So Mrs Colville returned to England unaware that her faithful door-to-door ministry and her discipling of one young man had, in the instrumentation of the Holy Spirit, become a catalyst for a great Revival in Ulster. We never know what faithful obedience might produce.
The beauty of older stories is that we can trace them into their future. We cannot do this for our own. And so we zip forward to,2016. That's fairly contemporary for a blog in 2016!
For just a few weeks ago a famed Baptist Church in Edinburgh City Centre moved into its new building. When I say 'new' I mean 'fresh' because the the building was a former Parish Church.
But what has this to do with Mrs Colville? It goes like this. A young woman came to life in Jesus in that Ulster Revival and was so moved by the power of prayer in it that she set about praying for her church in Edinburgh City Centre. Now what we want to read here is that, a year later, a thousand people came through the door. The truth is that as the 20th century began and she had been praying for 30 years the church was down to 35 attendees.
But she had bequeathed to her family the vigour to trust and pursue in prayer. And so it was that a new pastor arrived. Joseph Kemp teamed up with a Church Secretary who himself had captured his mother-in-law's vision of revival. And the rest, as they say is history.
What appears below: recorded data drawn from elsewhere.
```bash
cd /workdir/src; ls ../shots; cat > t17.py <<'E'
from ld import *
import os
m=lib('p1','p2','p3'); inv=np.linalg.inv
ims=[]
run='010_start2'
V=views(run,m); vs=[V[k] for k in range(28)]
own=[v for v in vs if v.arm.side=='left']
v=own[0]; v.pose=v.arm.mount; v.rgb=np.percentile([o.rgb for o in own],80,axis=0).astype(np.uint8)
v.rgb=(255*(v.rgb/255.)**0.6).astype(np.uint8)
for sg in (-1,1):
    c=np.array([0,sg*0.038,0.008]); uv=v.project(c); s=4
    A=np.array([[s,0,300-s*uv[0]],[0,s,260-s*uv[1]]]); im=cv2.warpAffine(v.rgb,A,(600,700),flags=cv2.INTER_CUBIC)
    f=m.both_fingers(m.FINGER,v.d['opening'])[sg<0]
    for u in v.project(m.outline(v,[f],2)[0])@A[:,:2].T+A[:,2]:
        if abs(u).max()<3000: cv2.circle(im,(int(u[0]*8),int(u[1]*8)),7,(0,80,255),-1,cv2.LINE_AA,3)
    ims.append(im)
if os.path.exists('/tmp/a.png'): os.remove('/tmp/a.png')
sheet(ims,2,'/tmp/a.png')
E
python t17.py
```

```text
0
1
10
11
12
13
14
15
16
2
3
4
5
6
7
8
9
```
There did indeed become a year when a thousand people were saved at the chapel. There were prayer meetings that were measured in days not minutes. And so today it is still possible to buy unwittingly into Mrs Colville's legacy not only as a student in Edinburgh City Centre but in many other places through the world.
Except that of course it is not that this springs from one woman. She was the trigger but the power was the Lord's. She did not even believe she was a trigger - but she did believe she was the Lord's! And that will do.